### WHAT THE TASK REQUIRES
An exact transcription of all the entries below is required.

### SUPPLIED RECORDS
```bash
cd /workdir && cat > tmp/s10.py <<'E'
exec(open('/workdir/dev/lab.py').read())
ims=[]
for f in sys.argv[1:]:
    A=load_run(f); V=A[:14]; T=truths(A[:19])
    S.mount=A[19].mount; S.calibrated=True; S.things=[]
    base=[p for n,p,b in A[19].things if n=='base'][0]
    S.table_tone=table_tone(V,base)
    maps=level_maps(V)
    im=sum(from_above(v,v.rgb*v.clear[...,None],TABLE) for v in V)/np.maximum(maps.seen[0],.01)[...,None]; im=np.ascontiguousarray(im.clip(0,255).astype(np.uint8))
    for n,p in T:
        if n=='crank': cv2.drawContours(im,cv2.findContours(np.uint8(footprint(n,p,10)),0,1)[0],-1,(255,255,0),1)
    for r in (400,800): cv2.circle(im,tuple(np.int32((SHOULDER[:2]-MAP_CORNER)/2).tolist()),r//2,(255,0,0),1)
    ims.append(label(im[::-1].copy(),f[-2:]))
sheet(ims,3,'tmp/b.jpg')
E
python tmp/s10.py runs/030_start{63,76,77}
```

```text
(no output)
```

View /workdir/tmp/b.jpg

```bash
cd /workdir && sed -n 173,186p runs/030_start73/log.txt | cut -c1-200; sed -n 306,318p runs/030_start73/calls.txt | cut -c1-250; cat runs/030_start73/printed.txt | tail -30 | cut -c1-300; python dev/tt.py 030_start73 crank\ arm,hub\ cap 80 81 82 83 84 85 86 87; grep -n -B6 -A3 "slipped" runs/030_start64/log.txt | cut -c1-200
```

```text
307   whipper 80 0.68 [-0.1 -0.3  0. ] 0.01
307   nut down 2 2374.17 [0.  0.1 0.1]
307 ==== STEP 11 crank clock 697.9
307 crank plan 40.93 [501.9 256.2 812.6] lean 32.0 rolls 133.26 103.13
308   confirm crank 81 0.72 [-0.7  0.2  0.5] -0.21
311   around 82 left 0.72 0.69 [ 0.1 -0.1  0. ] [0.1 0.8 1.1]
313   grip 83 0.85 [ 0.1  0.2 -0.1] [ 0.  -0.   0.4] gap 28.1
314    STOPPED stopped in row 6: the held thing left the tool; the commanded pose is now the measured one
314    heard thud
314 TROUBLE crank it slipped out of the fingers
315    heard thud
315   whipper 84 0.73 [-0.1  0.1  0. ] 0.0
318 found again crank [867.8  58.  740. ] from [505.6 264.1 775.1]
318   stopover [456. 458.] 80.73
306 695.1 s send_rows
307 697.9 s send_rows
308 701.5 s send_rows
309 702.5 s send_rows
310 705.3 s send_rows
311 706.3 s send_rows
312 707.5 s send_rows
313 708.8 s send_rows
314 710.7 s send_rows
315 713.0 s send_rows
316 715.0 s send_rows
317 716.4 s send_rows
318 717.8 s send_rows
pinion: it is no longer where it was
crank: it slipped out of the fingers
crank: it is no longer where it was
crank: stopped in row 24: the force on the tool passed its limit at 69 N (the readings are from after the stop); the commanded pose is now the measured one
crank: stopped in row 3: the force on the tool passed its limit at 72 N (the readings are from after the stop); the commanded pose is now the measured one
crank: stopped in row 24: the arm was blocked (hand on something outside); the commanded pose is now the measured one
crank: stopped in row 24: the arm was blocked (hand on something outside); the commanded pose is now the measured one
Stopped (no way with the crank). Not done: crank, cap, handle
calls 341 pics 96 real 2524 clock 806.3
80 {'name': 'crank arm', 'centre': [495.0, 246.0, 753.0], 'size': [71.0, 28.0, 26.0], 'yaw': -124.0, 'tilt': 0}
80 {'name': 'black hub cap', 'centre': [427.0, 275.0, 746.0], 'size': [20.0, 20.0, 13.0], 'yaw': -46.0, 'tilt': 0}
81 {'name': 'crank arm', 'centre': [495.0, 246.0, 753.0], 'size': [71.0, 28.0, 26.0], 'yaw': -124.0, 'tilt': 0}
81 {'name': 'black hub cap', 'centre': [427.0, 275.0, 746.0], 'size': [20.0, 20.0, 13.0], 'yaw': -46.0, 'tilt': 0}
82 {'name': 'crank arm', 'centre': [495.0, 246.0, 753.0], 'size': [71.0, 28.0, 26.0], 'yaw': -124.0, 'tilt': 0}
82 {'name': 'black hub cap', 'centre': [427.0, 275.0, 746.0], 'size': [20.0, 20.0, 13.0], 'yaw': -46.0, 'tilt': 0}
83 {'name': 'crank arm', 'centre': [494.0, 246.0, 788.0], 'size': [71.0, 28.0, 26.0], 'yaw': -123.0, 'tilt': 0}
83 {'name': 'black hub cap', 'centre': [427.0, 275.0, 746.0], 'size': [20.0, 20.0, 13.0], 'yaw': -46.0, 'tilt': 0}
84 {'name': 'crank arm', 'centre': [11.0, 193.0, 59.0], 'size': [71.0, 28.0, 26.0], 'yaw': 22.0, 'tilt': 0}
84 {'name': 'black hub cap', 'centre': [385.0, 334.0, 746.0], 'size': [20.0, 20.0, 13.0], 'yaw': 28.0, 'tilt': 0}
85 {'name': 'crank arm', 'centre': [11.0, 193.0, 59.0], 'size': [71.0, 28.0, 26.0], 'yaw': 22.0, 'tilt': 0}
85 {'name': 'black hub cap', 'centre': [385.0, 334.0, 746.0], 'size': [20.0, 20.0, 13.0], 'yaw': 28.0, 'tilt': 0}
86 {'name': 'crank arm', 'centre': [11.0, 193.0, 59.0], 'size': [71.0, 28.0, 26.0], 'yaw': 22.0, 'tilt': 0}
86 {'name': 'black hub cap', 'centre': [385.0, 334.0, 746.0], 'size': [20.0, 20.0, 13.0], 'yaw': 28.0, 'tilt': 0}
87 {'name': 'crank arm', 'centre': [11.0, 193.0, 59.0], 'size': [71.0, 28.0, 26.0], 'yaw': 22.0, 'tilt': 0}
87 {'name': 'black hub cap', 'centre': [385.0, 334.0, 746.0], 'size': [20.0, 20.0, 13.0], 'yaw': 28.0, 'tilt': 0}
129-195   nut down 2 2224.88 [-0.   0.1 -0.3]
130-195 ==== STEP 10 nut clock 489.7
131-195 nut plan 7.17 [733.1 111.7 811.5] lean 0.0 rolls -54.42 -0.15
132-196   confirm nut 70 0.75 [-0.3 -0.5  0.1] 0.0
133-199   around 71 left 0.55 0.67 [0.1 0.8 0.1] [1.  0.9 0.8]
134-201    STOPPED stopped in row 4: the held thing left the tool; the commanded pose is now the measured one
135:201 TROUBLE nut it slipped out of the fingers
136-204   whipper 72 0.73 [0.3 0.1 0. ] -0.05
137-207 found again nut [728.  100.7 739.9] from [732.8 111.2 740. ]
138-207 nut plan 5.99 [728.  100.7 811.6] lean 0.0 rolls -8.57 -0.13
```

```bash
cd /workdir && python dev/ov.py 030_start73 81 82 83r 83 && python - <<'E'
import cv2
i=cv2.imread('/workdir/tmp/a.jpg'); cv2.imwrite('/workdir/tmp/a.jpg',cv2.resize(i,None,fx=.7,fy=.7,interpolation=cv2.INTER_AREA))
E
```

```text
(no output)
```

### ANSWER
```bash
cd /workdir && cat > tmp/s10.py <<'E'
exec(open('/workdir/dev/lab.py').read())
ims=[]
for f in sys.argv[1:]:
    A=load_run(f); V=A[:14]; T=truths(A[:19])
    S.mount=A[19].mount; S.calibrated=True; S.things=[]
    base=[p for n,p,b in A[19].things if n=='base'][0]
    S.table_tone=table_tone(V,base)
    maps=level_maps(V)
    im=sum(from_above(v,v.rgb*v.clear[...,None],TABLE) for v in V)/np.maximum(maps.seen[0],.01)[...,None]; im=np.ascontiguousarray(im.clip(0,255).astype(np.uint8))
    for n,p in T:
        if n=='crank': cv2.drawContours(im,cv2.findContours(np.uint8(footprint(n,p,10)),0,1)[0],-1,(255,255,0),1)
    for r in (400,800): cv2.circle(im,tuple(np.int32((SHOULDER[:2]-MAP_CORNER)/2).tolist()),r//2,(255,0,0),1)
    ims.append(label(im[::-1].copy(),f[-2:]))
sheet(ims,3,'tmp/b.jpg')
E
python tmp/s10.py runs/030_start{63,76,77}
```

```text
(no output)
```

View /workdir/tmp/b.jpg

```bash
cd /workdir && sed -n 173,186p runs/030_start73/log.txt | cut -c1-200; sed -n 306,318p runs/030_start73/calls.txt | cut -c1-250; cat runs/030_start73/printed.txt | tail -30 | cut -c1-300; python dev/tt.py 030_start73 crank\ arm,hub\ cap 80 81 82 83 84 85 86 87; grep -n -B6 -A3 "slipped" runs/030_start64/log.txt | cut -c1-200
```

```text
307   whipper 80 0.68 [-0.1 -0.3  0. ] 0.01
307   nut down 2 2374.17 [0.  0.1 0.1]
307 ==== STEP 11 crank clock 697.9
307 crank plan 40.93 [501.9 256.2 812.6] lean 32.0 rolls 133.26 103.13
308   confirm crank 81 0.72 [-0.7  0.2  0.5] -0.21
311   around 82 left 0.72 0.69 [ 0.1 -0.1  0. ] [0.1 0.8 1.1]
313   grip 83 0.85 [ 0.1  0.2 -0.1] [ 0.  -0.   0.4] gap 28.1
314    STOPPED stopped in row 6: the held thing left the tool; the commanded pose is now the measured one
314    heard thud
314 TROUBLE crank it slipped out of the fingers
315    heard thud
315   whipper 84 0.73 [-0.1  0.1  0. ] 0.0
318 found again crank [867.8  58.  740. ] from [505.6 264.1 775.1]
318   stopover [456. 458.] 80.73
306 695.1 s send_rows
307 697.9 s send_rows
308 701.5 s send_rows
309 702.5 s send_rows
310 705.3 s send_rows
311 706.3 s send_rows
312 707.5 s send_rows
313 708.8 s send_rows
314 710.7 s send_rows
315 713.0 s send_rows
316 715.0 s send_rows
317 716.4 s send_rows
318 717.8 s send_rows
pinion: it is no longer where it was
crank: it slipped out of the fingers
crank: it is no longer where it was
crank: stopped in row 24: the force on the tool passed its limit at 69 N (the readings are from after the stop); the commanded pose is now the measured one
crank: stopped in row 3: the force on the tool passed its limit at 72 N (the readings are from after the stop); the commanded pose is now the measured one
crank: stopped in row 24: the arm was blocked (hand on something outside); the commanded pose is now the measured one
crank: stopped in row 24: the arm was blocked (hand on something outside); the commanded pose is now the measured one
Stopped (no way with the crank). Not done: crank, cap, handle
calls 341 pics 96 real 2524 clock 806.3
80 {'name': 'crank arm', 'centre': [495.0, 246.0, 753.0], 'size': [71.0, 28.0, 26.0], 'yaw': -124.0, 'tilt': 0}
80 {'name': 'black hub cap', 'centre': [427.0, 275.0, 746.0], 'size': [20.0, 20.0, 13.0], 'yaw': -46.0, 'tilt': 0}
81 {'name': 'crank arm', 'centre': [495.0, 246.0, 753.0], 'size': [71.0, 28.0, 26.0], 'yaw': -124.0, 'tilt': 0}
81 {'name': 'black hub cap', 'centre': [427.0, 275.0, 746.0], 'size': [20.0, 20.0, 13.0], 'yaw': -46.0, 'tilt': 0}
82 {'name': 'crank arm', 'centre': [495.0, 246.0, 753.0], 'size': [71.0, 28.0, 26.0], 'yaw': -124.0, 'tilt': 0}
82 {'name': 'black hub cap', 'centre': [427.0, 275.0, 746.0], 'size': [20.0, 20.0, 13.0], 'yaw': -46.0, 'tilt': 0}
83 {'name': 'crank arm', 'centre': [494.0, 246.0, 788.0], 'size': [71.0, 28.0, 26.0], 'yaw': -123.0, 'tilt': 0}
83 {'name': 'black hub cap', 'centre': [427.0, 275.0, 746.0], 'size': [20.0, 20.0, 13.0], 'yaw': -46.0, 'tilt': 0}
84 {'name': 'crank arm', 'centre': [11.0, 193.0, 59.0], 'size': [71.0, 28.0, 26.0], 'yaw': 22.0, 'tilt': 0}
84 {'name': 'black hub cap', 'centre': [385.0, 334.0, 746.0], 'size': [20.0, 20.0, 13.0], 'yaw': 28.0, 'tilt': 0}
85 {'name': 'crank arm', 'centre': [11.0, 193.0, 59.0], 'size': [71.0, 28.0, 26.0], 'yaw': 22.0, 'tilt': 0}
85 {'name': 'black hub cap', 'centre': [385.0, 334.0, 746.0], 'size': [20.0, 20.0, 13.0], 'yaw': 28.0, 'tilt': 0}
86 {'name': 'crank arm', 'centre': [11.0, 193.0, 59.0], 'size': [71.0, 28.0, 26.0], 'yaw': 22.0, 'tilt': 0}
86 {'name': 'black hub cap', 'centre': [385.0, 334.0, 746.0], 'size': [20.0, 20.0, 13.0], 'yaw': 28.0, 'tilt': 0}
87 {'name': 'crank arm', 'centre': [11.0, 193.0, 59.0], 'size': [71.0, 28.0, 26.0], 'yaw': 22.0, 'tilt': 0}
87 {'name': 'black hub cap', 'centre': [385.0, 334.0, 746.0], 'size': [20.0, 20.0, 13.0], 'yaw': 28.0, 'tilt': 0}
129-195   nut down 2 2224.88 [-0.   0.1 -0.3]
130-195 ==== STEP 10 nut clock 489.7
131-195 nut plan 7.17 [733.1 111.7 811.5] lean 0.0 rolls -54.42 -0.15
132-196   confirm nut 70 0.75 [-0.3 -0.5  0.1] 0.0
133-199   around 71 left 0.55 0.67 [0.1 0.8 0.1] [1.  0.9 0.8]
134-201    STOPPED stopped in row 4: the held thing left the tool; the commanded pose is now the measured one
135:201 TROUBLE nut it slipped out of the fingers
136-204   whipper 72 0.73 [0.3 0.1 0. ] -0.05
137-207 found again nut [728.  100.7 739.9] from [732.8 111.2 740. ]
138-207 nut plan 5.99 [728.  100.7 811.6] lean 0.0 rolls -8.57 -0.13
```

```bash
cd /workdir && python dev/ov.py 030_start73 81 82 83r 83 && python - <<'E'
import cv2
i=cv2.imread('/workdir/tmp/a.jpg'); cv2.imwrite('/workdir/tmp/a.jpg',cv2.resize(i,None,fx=.7,fy=.7,interpolation=cv2.INTER_AREA))
E
```

```text
(no output)
```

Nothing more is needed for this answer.